Was passiert war, wurde allerdings von einer Kamera gefilmt. Die entsprechenden Sequenzen haben auch die Prozessbeteiligten vor Gericht in Augenschein genommen. Es gab demnach eine handfeste Auseinandersetzung, bei welcher der Angeklagte in der Tat verletzt wurde. Seine Fäuste flogen aber ebenfalls, denn er schlug nachweislich zweimal kräftig zu. Alle anderen Aussagen erwiesen sich als wenig glaubhaft.

»Die Aussagen der Zeugen passen einfach nicht zu den Videoaufnahmen«, begründete Dr. Dietrich Claus Becker das Urteil. So sei zwar zu erkennen gewesen, dass der Angeklagte ein Messer zückte, nicht sichtbar war indes, ob er es auch benutzte, das lag nämlich außerhalb des Sichtfeldes. Zudem verließen die beiden Geschädigten nach den Streitigkeiten noch ohne wahrnehmbare Behinderungen den Tatort. Daher konnten lediglich die Ohrfeigen berücksichtigt werden. Diese sind jedoch als normale Körperverletzung zu werten und dieses Delikt wird nur auf Antrag der Angegriffenen oder bei einem öffentlichen Interesse verfolgt.

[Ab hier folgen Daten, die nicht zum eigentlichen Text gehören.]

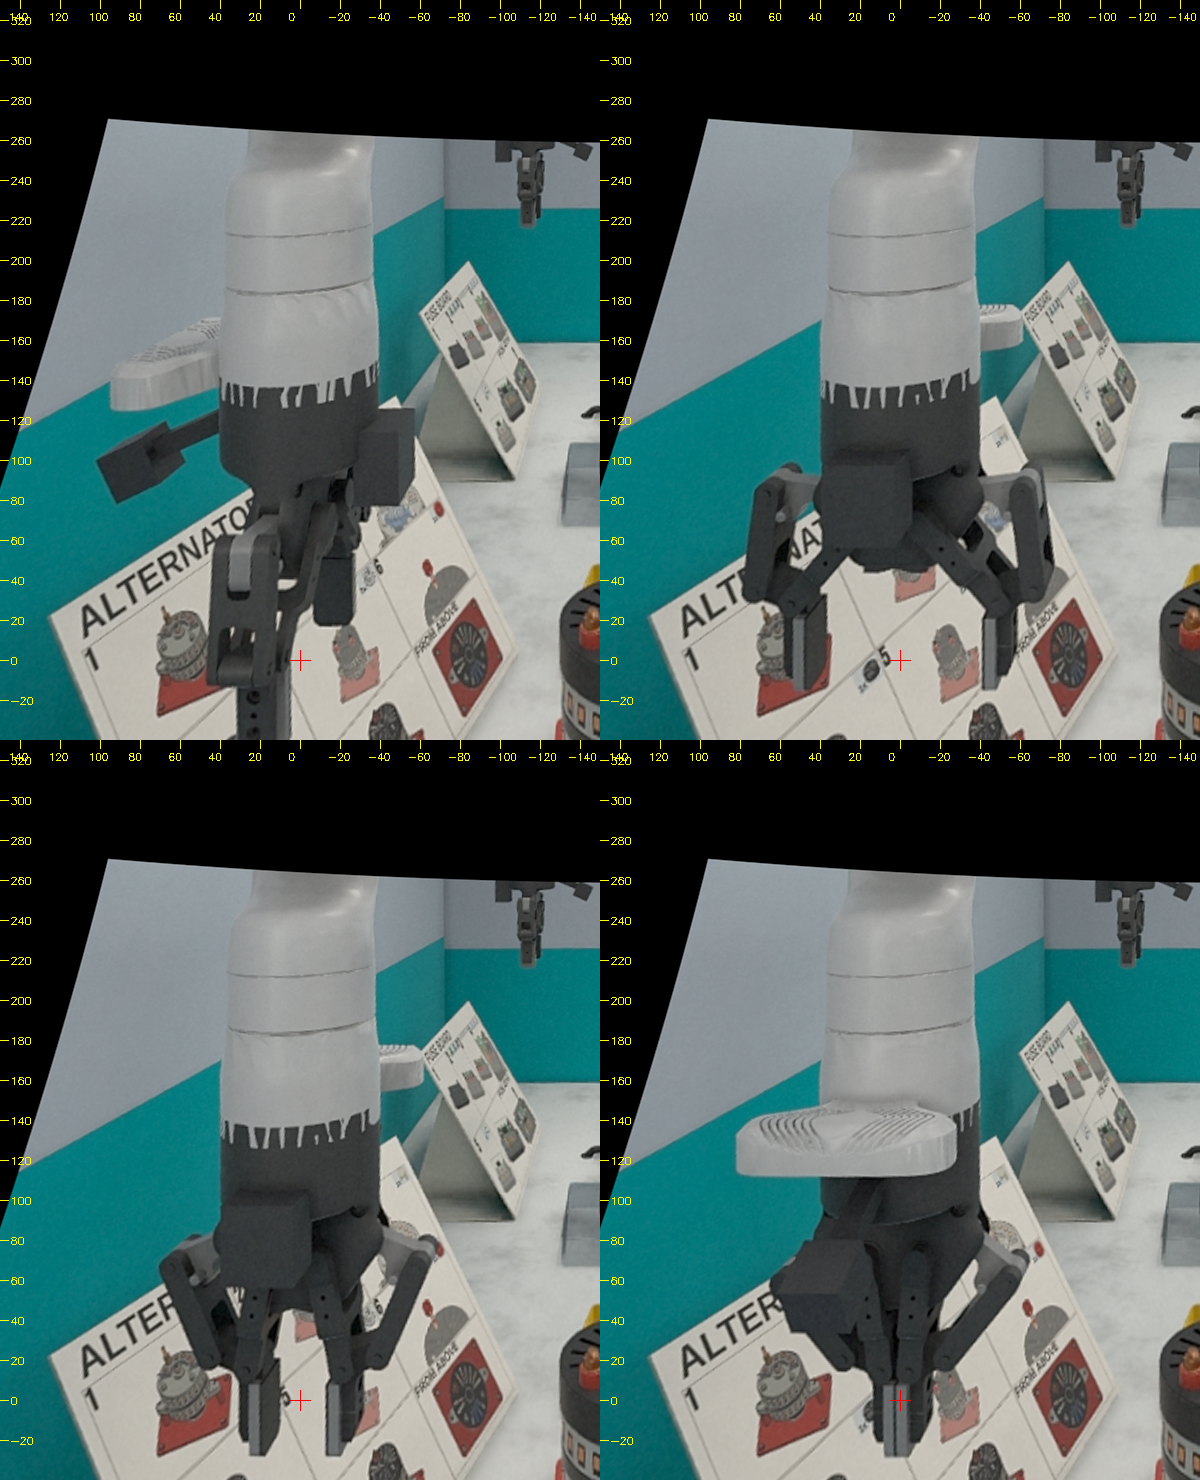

Genau dieses bekundete Staatsanwalt Eugen Schwegler, da der 29-jährige Metallbauer schon einschlägig vorbestraft ist. Er forderte acht Monate ohne Bewährung. Das hätte wiederum weitreichende Konsequenzen für ihn nach sich gezogen, da er sich noch in der Bewährung wegen einer anderen Straftat befindet.

Dies empfand das Schöffengericht unter Vorsitz von Dietrich Claus Becker als eine zu harte Bestrafung, da eine Gefängnisstrafe von mehr als einem Jahr die Folge gewesen wäre. »Sie sind mit dieser Situation nicht gut umgegangen und haben falsch reagiert. Sie müssen sich Mühe geben, ihren eigenen Weg zu gehen«, gab der Richter dem Angeklagten noch mit auf den Weg. Sein Verteidiger hatte für sieben Monate, Bewährung und eine Geldstrafe plädiert. »Eine Geldstrafe wäre hier das falsche Signal, deswegen die 300 Arbeitsstunden«, betonte der Richter. Das Urteil ist rechtskräftig.